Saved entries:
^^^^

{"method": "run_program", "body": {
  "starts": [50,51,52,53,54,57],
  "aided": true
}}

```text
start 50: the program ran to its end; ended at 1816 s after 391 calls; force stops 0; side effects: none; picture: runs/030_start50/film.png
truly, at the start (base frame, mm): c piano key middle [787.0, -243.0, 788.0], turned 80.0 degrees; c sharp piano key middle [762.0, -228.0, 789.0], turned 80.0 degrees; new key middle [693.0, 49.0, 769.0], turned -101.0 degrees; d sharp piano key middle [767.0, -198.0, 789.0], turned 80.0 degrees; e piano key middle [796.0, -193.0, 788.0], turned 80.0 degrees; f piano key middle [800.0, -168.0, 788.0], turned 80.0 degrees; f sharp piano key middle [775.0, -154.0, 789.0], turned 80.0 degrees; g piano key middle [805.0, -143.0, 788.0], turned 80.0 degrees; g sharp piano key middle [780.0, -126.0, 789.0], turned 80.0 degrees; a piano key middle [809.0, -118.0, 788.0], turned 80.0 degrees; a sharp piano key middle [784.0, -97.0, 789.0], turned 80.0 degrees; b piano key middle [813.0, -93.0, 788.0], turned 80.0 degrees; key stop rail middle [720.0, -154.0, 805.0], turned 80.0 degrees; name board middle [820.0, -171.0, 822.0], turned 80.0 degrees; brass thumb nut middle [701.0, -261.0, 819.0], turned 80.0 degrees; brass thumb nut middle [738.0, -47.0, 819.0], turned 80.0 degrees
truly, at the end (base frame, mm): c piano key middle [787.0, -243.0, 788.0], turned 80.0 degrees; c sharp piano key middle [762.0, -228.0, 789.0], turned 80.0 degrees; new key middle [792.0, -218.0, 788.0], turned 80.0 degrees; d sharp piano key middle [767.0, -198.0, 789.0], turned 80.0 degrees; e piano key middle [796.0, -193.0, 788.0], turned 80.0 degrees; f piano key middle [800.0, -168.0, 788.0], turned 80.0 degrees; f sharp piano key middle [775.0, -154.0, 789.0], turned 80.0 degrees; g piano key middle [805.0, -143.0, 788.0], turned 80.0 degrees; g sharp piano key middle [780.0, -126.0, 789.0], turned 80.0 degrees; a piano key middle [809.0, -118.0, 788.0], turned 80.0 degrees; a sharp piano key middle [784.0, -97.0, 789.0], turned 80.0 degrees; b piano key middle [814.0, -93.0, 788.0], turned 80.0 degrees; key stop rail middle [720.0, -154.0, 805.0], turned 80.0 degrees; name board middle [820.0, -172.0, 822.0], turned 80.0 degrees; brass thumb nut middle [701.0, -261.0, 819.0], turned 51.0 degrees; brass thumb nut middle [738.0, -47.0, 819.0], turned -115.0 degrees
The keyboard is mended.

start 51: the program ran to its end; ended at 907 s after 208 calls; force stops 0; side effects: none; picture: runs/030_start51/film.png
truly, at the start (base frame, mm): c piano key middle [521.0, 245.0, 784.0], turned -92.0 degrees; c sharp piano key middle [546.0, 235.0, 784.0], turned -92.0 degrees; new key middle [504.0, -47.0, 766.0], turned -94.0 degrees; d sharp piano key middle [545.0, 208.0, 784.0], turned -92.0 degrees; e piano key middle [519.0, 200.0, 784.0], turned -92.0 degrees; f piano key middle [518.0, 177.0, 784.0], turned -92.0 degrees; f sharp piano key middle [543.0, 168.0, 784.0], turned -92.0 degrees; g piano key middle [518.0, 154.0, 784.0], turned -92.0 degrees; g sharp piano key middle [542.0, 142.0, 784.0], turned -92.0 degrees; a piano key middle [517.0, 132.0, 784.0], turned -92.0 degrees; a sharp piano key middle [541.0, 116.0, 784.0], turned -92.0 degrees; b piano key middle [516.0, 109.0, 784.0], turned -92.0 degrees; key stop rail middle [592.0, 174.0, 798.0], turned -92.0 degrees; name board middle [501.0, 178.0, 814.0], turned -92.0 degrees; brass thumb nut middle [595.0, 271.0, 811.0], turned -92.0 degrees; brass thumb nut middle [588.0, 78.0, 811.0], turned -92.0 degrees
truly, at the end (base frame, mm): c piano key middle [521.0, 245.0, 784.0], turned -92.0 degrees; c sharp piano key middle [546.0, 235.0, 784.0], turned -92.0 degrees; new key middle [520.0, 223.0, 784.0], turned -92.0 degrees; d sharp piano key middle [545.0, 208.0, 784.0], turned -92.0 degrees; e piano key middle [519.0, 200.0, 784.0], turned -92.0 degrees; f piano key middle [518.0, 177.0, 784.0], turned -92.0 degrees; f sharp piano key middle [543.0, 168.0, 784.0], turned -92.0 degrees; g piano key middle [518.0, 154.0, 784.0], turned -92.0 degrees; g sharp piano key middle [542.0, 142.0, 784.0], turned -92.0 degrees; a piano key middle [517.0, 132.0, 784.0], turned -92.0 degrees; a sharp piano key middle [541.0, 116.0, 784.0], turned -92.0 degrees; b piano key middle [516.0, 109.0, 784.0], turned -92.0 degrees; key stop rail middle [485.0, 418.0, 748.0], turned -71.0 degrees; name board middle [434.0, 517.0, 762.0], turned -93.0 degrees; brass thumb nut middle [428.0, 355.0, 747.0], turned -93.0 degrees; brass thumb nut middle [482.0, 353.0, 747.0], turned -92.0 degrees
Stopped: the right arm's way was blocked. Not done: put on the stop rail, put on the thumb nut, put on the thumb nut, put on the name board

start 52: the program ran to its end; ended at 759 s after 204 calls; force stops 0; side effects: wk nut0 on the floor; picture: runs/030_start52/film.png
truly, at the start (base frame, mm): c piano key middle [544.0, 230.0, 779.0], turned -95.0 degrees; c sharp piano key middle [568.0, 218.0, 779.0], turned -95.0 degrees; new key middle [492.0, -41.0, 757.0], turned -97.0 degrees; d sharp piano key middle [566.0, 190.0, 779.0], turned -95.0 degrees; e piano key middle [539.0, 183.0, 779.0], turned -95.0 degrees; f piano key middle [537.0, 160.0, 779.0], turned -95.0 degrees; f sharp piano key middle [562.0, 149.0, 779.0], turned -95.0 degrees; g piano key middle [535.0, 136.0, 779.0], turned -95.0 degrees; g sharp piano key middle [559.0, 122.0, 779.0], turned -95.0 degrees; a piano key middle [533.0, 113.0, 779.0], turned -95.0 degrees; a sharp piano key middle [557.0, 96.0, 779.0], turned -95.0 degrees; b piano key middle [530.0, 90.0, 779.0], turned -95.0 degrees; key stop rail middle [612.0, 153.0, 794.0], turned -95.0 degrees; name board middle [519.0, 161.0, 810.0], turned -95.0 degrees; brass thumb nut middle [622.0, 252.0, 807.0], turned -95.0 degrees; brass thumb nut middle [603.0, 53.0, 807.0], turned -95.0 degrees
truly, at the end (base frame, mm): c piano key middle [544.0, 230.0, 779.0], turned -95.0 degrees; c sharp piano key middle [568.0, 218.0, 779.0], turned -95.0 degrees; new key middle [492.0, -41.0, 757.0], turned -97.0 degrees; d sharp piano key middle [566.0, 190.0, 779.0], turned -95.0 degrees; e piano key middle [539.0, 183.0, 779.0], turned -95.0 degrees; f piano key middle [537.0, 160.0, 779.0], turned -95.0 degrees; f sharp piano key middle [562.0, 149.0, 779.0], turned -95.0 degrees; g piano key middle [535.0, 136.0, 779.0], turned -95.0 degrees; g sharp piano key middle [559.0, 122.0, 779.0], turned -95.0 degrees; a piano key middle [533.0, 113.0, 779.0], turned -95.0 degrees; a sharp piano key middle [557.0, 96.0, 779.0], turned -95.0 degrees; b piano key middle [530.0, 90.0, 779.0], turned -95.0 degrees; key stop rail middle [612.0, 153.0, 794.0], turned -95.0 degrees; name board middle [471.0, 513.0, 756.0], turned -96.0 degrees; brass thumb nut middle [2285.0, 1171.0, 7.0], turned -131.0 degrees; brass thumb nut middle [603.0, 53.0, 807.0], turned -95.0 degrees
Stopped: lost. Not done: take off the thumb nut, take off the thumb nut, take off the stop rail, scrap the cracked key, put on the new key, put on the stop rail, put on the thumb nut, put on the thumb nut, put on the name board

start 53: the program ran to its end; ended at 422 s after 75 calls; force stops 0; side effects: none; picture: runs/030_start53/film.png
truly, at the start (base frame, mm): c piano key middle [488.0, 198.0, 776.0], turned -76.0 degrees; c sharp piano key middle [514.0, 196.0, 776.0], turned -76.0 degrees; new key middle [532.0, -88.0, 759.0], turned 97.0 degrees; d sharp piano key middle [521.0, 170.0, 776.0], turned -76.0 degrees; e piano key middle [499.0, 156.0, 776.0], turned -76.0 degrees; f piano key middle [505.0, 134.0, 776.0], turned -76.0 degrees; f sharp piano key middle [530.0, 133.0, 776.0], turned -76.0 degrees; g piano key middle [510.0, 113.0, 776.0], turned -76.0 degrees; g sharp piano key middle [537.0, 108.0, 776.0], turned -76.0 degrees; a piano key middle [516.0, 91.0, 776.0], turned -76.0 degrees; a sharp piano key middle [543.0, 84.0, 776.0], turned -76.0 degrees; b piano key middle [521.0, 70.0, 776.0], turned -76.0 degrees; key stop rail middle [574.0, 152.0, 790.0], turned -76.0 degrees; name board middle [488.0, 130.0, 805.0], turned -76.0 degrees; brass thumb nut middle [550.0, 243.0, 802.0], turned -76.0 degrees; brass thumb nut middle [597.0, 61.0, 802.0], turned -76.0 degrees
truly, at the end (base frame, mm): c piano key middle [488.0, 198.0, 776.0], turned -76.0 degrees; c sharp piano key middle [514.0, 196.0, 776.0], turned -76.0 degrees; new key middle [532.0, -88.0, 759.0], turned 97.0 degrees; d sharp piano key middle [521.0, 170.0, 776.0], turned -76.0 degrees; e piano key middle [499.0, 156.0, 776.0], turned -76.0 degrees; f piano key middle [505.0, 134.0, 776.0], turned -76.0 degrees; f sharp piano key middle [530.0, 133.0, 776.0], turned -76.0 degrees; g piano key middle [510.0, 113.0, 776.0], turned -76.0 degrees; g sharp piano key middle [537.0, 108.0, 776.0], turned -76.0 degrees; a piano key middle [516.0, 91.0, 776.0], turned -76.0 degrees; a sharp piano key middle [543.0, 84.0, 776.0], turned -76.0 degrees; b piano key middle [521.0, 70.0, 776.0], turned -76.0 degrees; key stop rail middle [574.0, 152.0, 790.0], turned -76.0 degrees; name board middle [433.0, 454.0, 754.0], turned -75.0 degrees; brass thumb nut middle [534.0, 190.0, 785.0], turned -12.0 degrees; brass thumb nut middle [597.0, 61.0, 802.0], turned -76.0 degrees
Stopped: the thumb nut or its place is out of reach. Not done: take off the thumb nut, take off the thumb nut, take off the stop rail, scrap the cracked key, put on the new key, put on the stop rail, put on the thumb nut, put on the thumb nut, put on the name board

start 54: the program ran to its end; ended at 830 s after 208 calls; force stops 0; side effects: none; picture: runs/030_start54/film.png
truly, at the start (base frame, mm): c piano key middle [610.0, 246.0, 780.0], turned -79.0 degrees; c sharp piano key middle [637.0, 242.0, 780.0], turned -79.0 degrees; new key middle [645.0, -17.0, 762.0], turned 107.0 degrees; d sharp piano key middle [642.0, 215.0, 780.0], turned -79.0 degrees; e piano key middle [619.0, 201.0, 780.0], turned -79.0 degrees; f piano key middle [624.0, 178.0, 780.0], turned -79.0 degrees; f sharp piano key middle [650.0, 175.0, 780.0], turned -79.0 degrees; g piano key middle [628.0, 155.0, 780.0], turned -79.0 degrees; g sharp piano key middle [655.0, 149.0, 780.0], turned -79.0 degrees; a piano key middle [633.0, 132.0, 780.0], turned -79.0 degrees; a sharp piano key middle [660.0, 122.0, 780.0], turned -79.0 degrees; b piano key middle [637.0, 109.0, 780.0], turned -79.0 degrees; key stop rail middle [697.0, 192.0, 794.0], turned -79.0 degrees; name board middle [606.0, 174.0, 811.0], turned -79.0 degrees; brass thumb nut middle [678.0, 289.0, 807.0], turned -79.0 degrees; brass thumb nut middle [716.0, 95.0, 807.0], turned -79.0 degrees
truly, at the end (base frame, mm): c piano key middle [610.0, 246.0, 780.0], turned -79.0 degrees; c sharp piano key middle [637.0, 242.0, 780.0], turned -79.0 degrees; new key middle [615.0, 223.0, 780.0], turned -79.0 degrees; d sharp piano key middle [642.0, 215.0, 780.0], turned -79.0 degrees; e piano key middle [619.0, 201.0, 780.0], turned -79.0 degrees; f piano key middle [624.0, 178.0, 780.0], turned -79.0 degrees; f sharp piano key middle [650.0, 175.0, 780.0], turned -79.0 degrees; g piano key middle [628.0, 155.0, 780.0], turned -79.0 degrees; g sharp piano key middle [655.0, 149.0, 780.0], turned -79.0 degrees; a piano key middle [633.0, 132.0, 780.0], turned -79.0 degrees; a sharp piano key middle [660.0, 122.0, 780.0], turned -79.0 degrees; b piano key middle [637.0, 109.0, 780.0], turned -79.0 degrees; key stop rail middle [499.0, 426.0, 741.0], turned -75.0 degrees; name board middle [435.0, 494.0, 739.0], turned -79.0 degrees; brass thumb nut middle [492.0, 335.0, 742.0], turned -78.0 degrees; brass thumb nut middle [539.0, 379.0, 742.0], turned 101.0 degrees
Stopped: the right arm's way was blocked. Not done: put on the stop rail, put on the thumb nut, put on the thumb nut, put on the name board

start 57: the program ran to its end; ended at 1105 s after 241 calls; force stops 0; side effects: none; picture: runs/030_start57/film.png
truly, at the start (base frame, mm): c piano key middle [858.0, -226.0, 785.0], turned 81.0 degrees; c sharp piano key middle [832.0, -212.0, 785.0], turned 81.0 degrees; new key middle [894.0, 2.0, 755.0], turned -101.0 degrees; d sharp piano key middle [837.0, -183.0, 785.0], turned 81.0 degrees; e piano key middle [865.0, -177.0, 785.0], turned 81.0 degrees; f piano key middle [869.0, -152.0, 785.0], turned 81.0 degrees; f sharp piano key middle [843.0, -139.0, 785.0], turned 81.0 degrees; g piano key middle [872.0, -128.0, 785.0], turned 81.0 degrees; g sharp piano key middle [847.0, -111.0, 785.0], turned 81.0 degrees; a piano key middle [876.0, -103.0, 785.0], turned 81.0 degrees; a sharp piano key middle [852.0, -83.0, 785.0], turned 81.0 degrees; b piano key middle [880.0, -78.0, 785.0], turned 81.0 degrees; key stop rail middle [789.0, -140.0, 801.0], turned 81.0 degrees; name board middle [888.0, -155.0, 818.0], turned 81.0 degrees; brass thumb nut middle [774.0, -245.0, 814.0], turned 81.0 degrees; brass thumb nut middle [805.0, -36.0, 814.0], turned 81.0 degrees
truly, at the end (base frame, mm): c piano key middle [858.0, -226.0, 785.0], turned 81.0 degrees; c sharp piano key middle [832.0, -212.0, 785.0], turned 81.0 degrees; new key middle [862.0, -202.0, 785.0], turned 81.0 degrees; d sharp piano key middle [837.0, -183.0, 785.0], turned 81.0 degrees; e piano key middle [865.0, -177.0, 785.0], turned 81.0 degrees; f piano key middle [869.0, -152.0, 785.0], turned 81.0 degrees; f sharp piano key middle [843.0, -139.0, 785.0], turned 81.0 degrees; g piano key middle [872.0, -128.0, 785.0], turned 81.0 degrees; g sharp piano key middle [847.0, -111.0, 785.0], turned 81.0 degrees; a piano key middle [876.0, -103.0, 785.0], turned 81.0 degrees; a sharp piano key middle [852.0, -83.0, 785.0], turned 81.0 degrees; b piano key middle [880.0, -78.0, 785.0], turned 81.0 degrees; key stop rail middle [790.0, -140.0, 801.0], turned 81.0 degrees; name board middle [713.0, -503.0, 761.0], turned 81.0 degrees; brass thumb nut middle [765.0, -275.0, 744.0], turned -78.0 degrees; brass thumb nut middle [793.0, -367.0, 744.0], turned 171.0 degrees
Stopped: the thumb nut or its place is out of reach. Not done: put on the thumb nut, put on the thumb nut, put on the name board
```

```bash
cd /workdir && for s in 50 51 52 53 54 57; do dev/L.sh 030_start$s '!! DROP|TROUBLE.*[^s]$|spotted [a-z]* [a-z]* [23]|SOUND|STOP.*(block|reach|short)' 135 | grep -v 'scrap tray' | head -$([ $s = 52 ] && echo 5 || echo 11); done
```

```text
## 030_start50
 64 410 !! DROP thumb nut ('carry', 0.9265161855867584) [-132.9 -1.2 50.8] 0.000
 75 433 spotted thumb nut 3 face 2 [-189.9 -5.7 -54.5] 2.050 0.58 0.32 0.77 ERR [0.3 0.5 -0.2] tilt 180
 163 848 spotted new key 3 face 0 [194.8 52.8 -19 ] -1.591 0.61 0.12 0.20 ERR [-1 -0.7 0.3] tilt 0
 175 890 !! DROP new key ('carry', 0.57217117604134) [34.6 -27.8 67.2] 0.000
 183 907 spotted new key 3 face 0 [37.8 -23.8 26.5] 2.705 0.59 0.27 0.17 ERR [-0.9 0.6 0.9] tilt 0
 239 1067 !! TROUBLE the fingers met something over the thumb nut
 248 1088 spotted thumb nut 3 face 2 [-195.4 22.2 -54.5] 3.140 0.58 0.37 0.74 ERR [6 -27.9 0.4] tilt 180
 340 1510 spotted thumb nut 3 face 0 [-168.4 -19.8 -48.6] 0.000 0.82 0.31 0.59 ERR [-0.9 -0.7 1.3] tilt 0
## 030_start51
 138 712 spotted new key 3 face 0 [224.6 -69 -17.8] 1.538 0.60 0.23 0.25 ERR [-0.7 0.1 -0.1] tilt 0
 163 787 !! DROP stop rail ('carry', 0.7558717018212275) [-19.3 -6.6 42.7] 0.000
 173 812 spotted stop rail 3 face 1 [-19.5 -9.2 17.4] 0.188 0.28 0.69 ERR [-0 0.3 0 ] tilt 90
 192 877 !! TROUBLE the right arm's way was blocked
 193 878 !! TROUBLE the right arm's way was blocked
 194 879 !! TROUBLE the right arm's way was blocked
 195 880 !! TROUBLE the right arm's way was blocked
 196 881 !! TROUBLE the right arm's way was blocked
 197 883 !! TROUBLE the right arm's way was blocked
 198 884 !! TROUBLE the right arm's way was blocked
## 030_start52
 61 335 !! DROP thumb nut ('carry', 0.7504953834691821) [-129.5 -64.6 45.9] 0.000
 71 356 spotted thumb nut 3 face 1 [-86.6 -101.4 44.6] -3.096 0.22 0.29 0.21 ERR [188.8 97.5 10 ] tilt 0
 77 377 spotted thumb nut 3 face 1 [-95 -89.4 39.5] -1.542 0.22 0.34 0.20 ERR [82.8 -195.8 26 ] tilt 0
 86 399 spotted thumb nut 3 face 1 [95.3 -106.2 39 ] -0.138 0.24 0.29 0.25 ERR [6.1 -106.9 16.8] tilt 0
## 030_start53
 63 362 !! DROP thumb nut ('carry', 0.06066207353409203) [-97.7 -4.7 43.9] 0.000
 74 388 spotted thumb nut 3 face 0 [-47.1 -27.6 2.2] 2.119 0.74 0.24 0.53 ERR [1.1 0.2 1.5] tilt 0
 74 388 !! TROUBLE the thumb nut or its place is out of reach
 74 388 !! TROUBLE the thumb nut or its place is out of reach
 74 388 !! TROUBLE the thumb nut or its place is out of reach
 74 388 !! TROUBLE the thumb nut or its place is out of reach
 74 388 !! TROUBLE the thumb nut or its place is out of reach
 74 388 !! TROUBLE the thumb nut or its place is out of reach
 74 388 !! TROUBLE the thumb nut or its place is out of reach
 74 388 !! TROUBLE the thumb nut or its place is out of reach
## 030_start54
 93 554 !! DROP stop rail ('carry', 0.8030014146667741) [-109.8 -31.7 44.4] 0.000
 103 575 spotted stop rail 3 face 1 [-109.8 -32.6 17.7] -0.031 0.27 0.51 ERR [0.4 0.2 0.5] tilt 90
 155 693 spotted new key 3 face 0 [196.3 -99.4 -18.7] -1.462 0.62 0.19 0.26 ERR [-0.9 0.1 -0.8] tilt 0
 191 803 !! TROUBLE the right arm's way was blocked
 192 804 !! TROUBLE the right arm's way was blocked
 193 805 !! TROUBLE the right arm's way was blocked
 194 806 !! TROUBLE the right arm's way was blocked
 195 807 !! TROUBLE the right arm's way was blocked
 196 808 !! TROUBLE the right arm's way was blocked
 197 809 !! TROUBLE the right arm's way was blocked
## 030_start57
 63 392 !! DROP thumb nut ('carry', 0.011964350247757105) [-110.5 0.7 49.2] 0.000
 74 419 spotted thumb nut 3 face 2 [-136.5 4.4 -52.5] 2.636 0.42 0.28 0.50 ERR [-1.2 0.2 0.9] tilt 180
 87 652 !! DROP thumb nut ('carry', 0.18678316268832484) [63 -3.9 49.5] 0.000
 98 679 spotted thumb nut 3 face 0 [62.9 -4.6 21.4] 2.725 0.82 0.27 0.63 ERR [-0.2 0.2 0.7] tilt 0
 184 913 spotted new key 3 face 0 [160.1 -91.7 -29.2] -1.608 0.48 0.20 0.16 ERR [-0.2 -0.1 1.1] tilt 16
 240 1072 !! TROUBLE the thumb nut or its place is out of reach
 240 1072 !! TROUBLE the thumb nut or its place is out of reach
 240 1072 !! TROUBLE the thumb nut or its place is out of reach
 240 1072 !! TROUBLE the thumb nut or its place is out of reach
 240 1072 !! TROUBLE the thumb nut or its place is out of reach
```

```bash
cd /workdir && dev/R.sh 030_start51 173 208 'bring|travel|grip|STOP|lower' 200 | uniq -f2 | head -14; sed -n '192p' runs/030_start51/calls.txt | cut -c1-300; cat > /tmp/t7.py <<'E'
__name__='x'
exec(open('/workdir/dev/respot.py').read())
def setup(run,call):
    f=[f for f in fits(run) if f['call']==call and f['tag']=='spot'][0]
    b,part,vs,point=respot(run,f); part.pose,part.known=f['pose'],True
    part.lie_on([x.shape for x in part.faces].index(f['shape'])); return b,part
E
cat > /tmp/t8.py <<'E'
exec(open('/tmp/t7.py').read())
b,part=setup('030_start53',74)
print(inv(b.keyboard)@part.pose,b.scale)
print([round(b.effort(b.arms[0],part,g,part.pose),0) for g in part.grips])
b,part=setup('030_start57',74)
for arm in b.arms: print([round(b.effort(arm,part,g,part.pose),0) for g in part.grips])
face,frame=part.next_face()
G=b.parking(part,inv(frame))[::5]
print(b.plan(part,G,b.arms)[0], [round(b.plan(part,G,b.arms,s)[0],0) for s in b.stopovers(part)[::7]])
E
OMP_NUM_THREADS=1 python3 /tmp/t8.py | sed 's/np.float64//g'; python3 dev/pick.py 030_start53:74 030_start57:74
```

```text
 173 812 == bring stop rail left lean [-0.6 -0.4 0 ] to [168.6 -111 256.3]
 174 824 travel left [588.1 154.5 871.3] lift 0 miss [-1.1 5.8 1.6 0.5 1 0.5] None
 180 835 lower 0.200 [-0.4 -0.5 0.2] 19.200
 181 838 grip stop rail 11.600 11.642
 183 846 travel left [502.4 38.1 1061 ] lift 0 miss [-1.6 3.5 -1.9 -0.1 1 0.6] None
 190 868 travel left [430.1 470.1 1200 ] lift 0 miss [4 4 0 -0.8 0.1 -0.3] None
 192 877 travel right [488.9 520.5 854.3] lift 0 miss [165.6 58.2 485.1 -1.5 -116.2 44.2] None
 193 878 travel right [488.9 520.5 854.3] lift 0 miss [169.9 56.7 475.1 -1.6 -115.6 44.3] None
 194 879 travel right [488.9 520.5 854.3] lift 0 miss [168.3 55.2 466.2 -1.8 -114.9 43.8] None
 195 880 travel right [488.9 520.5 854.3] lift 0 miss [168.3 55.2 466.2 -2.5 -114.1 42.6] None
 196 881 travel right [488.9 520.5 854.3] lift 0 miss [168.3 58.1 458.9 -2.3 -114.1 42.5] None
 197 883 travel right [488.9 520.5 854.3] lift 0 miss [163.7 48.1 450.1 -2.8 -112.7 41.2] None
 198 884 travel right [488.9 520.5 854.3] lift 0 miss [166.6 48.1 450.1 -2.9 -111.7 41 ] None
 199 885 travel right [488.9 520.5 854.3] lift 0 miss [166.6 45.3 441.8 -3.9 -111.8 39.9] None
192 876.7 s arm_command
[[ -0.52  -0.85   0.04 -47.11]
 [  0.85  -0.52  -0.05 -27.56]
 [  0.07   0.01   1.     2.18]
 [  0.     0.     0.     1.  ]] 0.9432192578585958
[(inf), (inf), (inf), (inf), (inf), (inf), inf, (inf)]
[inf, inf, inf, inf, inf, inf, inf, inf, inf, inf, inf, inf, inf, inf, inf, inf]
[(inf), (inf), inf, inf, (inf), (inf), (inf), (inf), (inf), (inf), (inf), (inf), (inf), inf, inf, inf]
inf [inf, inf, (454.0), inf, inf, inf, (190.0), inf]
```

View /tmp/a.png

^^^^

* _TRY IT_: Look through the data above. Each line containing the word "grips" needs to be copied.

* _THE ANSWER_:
print([round(b.effort(b.arms[0],part,g,part.pose),0) for g in part.grips])
for arm in b.arms: print([round(b.effort(arm,part,g,part.pose),0) for g in part.grips])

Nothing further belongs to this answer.